Comitato direttivo
Giovanni F. Accolla, Franco Cardini, Domenico Del Nero, Giordano Bruno Guerri, Gennaro Malgieri, Gennaro Sangiuliano, Mirella Serri, Marcello Veneziani.
Matteo Renzi
Non passa giorno che il nostro beneamato Presidente del Consiglio non ripeta la solita, monotona frase: “ L’Italia deve diventare più smart”.
Cavolo, ogni volta che spunta in foto o in immagine mobile, cioè sempre e su tutti i media che la tecnologia abbia concepito, sposta l’argomento sul tema a lui caro della modernizzazione del Paese, che essa è una grande priorità e che ne guadagnerebbe soprattutto il mercato del lavoro.
E chi può dargli torto, dopo questa continua tiritera ripetuta infinitamente. Le parole di Renzi appaiono abbastanza condivisibili.
È ovvio che ci siano da impugnare provvedimenti urgenti, però per favore che venga fatto con meno retorica, con meno magniloquenza.
Ormai abbiamo capito che Matteo Renzi è uno dei più grandi conferenzieri che la storia della politica ricordi, ed è importantissimo soffermarsi sui fatti e rendersi conto, in primis, se coincidono con i numerosi impegni da lui presi in passato e se hanno avuto un influsso positivo sullo Stivale.
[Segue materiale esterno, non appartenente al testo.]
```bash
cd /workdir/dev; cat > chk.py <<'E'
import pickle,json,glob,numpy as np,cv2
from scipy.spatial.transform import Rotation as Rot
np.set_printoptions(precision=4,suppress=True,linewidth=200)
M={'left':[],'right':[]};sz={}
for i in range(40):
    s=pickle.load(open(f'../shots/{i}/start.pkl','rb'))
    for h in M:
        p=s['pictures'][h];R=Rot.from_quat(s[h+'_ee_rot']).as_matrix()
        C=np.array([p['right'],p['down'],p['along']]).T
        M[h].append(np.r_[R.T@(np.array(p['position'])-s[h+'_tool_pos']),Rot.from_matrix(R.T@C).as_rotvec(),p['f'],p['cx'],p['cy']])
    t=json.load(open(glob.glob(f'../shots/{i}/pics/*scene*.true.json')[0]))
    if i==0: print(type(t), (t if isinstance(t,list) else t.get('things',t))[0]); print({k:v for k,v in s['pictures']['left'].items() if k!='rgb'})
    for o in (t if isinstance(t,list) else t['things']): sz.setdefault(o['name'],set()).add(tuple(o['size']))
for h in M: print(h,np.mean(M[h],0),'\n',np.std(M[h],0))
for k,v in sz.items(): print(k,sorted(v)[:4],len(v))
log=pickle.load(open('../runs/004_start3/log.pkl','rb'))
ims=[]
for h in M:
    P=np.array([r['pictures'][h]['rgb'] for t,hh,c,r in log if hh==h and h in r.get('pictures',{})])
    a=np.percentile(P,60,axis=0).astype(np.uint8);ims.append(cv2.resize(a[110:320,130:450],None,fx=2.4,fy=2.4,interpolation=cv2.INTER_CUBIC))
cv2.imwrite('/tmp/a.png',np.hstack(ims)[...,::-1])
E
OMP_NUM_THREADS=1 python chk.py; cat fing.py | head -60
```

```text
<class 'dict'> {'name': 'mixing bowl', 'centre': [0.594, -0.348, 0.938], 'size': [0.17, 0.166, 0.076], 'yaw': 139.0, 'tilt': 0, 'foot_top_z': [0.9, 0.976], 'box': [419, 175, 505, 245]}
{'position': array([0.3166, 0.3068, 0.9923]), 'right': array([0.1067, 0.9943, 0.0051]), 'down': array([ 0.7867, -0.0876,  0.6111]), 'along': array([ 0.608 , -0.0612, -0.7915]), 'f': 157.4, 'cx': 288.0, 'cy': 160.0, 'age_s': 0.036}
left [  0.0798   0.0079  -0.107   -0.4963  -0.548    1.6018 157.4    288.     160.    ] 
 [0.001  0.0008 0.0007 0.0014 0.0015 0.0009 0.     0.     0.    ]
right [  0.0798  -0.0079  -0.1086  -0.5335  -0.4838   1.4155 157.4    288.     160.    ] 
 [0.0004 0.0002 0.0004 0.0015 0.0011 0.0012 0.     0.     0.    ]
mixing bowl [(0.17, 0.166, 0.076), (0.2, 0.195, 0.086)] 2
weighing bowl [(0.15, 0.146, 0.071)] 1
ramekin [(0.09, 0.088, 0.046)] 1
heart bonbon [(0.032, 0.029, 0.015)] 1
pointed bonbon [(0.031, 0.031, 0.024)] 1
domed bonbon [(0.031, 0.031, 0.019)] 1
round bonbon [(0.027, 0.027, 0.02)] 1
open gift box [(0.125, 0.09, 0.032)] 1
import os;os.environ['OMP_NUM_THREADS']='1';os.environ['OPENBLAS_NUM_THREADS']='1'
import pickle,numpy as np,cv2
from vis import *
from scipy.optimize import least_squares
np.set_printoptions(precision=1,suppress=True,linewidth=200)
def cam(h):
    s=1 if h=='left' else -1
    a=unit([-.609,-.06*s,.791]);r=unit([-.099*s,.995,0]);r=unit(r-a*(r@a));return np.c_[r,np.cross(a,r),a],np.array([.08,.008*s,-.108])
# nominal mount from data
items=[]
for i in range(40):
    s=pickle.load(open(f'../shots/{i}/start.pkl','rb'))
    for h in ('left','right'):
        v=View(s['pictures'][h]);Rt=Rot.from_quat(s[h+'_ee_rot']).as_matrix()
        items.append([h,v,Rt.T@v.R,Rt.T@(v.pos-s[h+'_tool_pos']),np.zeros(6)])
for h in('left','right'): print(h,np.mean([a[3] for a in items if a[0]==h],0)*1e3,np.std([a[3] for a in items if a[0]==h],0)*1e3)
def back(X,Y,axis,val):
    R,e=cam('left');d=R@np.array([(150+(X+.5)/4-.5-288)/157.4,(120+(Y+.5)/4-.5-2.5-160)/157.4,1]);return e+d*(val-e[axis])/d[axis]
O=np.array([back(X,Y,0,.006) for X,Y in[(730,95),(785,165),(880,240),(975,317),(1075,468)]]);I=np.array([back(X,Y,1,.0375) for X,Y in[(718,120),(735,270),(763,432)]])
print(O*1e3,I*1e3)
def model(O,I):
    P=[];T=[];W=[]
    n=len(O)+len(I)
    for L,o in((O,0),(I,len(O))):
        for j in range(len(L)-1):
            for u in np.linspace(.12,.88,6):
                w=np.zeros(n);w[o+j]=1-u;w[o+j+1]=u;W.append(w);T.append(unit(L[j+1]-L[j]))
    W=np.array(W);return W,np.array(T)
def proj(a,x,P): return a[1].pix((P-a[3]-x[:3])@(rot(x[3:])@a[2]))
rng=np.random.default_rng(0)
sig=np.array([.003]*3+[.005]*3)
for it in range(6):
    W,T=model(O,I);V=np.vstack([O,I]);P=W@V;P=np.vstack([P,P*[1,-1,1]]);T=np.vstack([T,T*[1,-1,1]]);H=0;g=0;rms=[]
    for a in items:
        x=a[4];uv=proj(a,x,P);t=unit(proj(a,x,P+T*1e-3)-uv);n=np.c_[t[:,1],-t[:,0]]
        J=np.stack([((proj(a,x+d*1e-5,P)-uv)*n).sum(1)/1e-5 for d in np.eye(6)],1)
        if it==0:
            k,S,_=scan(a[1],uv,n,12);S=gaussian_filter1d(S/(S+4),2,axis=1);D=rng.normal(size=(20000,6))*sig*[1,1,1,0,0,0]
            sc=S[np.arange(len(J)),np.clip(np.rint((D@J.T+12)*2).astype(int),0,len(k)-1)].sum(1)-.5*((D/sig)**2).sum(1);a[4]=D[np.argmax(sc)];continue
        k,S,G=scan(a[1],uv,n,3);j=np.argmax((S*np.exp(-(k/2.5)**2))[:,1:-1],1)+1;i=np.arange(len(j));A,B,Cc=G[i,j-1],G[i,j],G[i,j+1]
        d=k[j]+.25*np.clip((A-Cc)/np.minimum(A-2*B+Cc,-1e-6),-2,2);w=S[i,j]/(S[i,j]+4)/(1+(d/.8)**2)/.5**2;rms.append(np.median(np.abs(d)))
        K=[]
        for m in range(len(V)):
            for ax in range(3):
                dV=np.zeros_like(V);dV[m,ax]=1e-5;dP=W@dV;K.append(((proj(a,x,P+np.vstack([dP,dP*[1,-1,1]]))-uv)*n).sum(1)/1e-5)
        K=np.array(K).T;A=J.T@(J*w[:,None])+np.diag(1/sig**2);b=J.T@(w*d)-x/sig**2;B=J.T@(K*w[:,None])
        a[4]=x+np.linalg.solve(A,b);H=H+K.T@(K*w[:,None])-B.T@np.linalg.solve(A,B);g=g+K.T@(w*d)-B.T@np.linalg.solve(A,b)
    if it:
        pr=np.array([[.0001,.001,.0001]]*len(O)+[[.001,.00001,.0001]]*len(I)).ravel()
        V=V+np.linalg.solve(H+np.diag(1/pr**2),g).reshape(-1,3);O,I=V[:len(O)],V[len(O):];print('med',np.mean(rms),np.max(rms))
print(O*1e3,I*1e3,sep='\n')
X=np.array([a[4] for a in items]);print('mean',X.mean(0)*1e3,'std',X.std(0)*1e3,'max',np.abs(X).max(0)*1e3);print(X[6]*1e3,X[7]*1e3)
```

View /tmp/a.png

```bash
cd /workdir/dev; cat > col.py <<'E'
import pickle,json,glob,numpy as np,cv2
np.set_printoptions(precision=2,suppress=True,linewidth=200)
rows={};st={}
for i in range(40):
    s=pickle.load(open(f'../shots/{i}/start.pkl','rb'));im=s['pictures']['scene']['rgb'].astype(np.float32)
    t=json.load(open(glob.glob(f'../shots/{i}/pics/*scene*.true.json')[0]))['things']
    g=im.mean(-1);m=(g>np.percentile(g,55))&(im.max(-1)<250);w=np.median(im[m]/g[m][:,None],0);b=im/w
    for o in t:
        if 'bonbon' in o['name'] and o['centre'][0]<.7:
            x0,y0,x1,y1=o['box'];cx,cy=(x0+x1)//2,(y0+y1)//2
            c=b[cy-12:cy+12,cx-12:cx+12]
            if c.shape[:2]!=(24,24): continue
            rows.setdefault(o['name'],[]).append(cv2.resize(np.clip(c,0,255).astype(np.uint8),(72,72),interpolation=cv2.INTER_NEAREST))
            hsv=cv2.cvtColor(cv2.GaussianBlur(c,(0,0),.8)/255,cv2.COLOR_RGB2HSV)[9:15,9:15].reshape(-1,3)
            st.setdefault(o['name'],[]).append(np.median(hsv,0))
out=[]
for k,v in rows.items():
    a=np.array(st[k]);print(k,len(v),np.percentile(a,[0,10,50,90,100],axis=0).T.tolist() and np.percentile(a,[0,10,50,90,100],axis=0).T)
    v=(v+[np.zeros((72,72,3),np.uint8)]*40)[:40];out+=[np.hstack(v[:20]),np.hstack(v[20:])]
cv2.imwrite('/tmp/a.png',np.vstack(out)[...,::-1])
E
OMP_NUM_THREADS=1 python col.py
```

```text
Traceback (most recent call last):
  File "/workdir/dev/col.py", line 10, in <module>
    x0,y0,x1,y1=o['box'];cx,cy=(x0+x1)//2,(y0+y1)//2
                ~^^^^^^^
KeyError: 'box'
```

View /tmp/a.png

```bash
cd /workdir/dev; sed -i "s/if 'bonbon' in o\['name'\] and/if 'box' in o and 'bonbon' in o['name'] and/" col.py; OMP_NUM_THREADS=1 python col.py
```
Questo suo continuativo utilizzo del termine “modernizzazione”, può essere infatti variamente interpretato, e molto probabilmente è una parola ben studiata a tavolino.
Se ci soffermiamo sul suo Jobs Act, o riforma del lavoro come lui la intende, capiamo senza sforzo alcuno che per lui modernizzare rappresenta una forma di precarizzazione maggiore in un mercato del lavoro in profonda crisi.
Il contratto definito “a tutele crescenti” introdotto dal Premier, oltre ad evidenziare un nome quasi esotico, in realtà sta a spiegare che un neoassunto non è tutelato all'istante, e di conseguenza è licenziabile quando lo vuole il datore di lavoro.
Modernizzazione per lui vuol dire anche far sparire definitivamente l’articolo 18, sempre e comunque in nome dello sviluppo più progredito.
“Modernizzazione” per l’ex sindaco di Firenze, è anche la riforma della scuola, che “apre le porte agli interessi delle imprese, che dà più poteri ai presidi, che valuta e punisce i docenti, studenti e gli stessi istituti”.
Ora non venitemi a raccontare che da Matteino vi sareste aspettati molto di più, dopo tutte le promesse
e la sua aria da primo della classe.
Avete capito o no, che altri non è che un capo di Governo divenuto tale senza
la legittimazione delle urne, alla pari di Monti e Letta; che afferma senza ripensamenti
di non avere mai letto Marx, amico di finanzieri e banchieri, e che sta
trasformando il PD in una nuovo forza di destra?
Grazie soprattutto a lui la sinistra italiana ha del tutto perso la propria credibilità, avendo ripudiato la lotta anticapitalistica, e Matteo Renzi ne è il perfetto simbolo.
Se modernizzare vuol dire parteggiare per le banche e le società multinazionali allora, amici miei, è meglio restare conservatori di quegli esigui valori che ancora sopravvivono in noi.